The student council plans to have a BBQ lunch for the whole school to celebrate its victory in the volleyball finals. They need a total of 427 hotdogs and hamburgers. Hot dogs costs $0.25 each and hamburgers cost $0.80 each they have a budget of $203 for the event. How many of each should the school council buy?
number of hotdogs --- x
number of hamburgers -- (427-x)
.25x + .8(427-x) = 203
times 100
25x + 80(427-x) = 20300
-55x + 34160 = 20300
-55x = -13860
x = 252
need 252 hotdogs and 175 hamburgers
Let's assume the number of hotdogs the student council should buy is "x", and the number of hamburgers they should buy is "y".

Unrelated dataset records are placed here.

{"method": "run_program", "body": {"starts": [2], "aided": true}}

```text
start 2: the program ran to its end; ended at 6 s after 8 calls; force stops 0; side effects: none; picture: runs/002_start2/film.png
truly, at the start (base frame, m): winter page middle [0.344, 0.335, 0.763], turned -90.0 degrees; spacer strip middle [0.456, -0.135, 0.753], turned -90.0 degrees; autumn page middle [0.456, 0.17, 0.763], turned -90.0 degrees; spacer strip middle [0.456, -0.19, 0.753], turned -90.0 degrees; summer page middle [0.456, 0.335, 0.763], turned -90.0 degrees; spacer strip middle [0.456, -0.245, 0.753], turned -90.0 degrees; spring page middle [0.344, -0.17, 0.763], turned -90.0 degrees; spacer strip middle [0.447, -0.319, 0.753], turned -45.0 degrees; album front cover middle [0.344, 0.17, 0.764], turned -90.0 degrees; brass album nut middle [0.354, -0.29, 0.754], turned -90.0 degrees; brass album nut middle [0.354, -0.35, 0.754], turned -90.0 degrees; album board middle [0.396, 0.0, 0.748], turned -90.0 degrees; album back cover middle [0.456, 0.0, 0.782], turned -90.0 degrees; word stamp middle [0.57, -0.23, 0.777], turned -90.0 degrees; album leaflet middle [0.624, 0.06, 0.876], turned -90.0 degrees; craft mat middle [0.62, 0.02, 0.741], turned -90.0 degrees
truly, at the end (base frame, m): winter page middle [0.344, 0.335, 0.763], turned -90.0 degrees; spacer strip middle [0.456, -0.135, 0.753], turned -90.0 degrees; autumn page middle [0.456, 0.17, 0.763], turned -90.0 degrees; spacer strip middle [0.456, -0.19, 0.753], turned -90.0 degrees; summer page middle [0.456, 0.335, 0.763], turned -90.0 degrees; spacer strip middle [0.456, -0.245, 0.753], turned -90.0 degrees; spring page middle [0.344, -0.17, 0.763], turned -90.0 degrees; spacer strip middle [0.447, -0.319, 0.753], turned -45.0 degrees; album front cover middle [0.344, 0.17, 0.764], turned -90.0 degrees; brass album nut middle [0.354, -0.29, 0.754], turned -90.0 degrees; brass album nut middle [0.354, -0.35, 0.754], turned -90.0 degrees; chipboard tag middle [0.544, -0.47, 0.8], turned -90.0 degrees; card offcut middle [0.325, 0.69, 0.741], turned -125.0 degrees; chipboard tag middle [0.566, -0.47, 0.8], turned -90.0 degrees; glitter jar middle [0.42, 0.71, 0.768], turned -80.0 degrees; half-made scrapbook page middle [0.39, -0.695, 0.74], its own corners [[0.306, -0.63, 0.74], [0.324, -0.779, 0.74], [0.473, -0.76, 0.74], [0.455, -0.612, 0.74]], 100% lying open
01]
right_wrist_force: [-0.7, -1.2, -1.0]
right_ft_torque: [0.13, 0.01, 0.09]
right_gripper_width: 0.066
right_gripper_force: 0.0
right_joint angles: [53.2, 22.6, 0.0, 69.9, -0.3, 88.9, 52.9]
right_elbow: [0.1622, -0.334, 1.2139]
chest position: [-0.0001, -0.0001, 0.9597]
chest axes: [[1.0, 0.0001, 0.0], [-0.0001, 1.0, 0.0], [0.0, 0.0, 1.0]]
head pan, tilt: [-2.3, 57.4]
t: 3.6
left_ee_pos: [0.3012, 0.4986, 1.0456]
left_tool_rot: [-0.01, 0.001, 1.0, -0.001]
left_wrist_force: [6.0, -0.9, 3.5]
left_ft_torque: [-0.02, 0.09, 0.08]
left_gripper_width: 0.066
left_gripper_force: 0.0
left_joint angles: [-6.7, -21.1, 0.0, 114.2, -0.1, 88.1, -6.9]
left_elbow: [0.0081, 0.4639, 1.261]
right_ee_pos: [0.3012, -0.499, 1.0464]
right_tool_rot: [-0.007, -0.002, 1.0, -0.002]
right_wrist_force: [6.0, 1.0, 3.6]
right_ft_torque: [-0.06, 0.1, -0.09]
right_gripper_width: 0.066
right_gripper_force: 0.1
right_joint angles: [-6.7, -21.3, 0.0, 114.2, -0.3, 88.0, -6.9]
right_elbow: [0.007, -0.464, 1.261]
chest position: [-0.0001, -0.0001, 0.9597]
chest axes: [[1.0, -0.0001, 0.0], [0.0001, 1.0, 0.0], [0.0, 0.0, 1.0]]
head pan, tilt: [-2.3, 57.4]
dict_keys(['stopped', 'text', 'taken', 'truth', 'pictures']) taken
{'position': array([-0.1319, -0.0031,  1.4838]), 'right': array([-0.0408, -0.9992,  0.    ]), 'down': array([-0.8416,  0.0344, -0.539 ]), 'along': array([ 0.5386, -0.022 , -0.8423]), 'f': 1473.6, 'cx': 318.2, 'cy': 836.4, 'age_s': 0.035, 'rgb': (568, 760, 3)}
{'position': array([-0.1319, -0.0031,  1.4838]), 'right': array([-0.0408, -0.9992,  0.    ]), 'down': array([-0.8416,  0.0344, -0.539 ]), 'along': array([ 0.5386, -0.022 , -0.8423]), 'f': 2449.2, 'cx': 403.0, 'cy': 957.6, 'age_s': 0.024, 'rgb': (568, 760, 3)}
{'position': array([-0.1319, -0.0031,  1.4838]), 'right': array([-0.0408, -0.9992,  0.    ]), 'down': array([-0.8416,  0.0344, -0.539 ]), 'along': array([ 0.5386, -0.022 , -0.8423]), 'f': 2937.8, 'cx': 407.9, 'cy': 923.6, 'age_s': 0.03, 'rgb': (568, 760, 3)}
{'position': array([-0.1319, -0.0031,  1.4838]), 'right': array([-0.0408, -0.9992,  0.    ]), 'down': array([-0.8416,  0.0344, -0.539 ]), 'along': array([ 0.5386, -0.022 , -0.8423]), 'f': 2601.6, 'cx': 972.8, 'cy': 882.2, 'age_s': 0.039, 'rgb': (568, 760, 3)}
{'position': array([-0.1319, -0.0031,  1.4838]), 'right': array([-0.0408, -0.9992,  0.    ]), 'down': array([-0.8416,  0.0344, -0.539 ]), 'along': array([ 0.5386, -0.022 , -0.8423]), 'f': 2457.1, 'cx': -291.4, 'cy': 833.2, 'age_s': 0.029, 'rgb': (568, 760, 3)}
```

According to the given information, the total number of hotdogs and hamburgers needed is 427, so we can write the equation:
x + y = 427 (Equation 1)
The cost of each hotdog is $0.25 and each hamburger is $0.80, and the budget available is $203. Thus, the cost equation can be written as:
0.25x + 0.80y = 203 (Equation 2)
Now, we can solve these two equations to find the values of "x" and "y".
Using substitution method, we can solve Equation 1 for x:
x = 427 - y
Substituting this value of x in Equation 2:
0.25(427 - y) + 0.80y = 203
107 - 0.25y + 0.80y = 203
0.55y = 96
y = 96 / 0.55
y ≈ 174.55
Since we can't have a fractional part of hamburgers, we need to round it down to the nearest whole number. Therefore, y ≈ 174.
Substituting this value of y back into Equation 1:
x + 174 = 427
x = 427 - 174
x = 253
Therefore, the student council should buy approximately 253 hotdogs and 174 hamburgers to stay within their budget and meet the required quantity.
To determine how many hotdogs and hamburgers the student council should buy, we'll use a system of equations.
Let's represent the number of hotdogs as "H" and the number of hamburgers as "B."
Given information:
- The total number of hotdogs and hamburgers needed is 427.
- The cost of each hotdog is $0.25, and the cost of each hamburger is $0.80.
- The budget for the event is $203.
Now, we can set up the following equations:
1) H + B = 427 (equation representing the total number of hotdogs and hamburgers needed)
2) 0.25H + 0.80B = 203 (equation representing the budget limit)
To solve this system of equations, we can use the substitution or elimination method.
Let's solve it using the substitution method:
From equation 1), we can express H in terms of B by subtracting B from both sides:
H = 427 - B
Substitute this expression for H into equation 2):
0.25(427 - B) + 0.80B = 203
Simplify and solve for B:
106.75 - 0.25B + 0.80B = 203
0.55B = 96.25
B = 96.25 / 0.55
B ≈ 175
Now, substitute the value of B back into equation 1):
H + 175 = 427
H = 427 - 175
H = 252
Therefore, the student council should buy 252 hotdogs and 175 hamburgers for the BBQ lunch.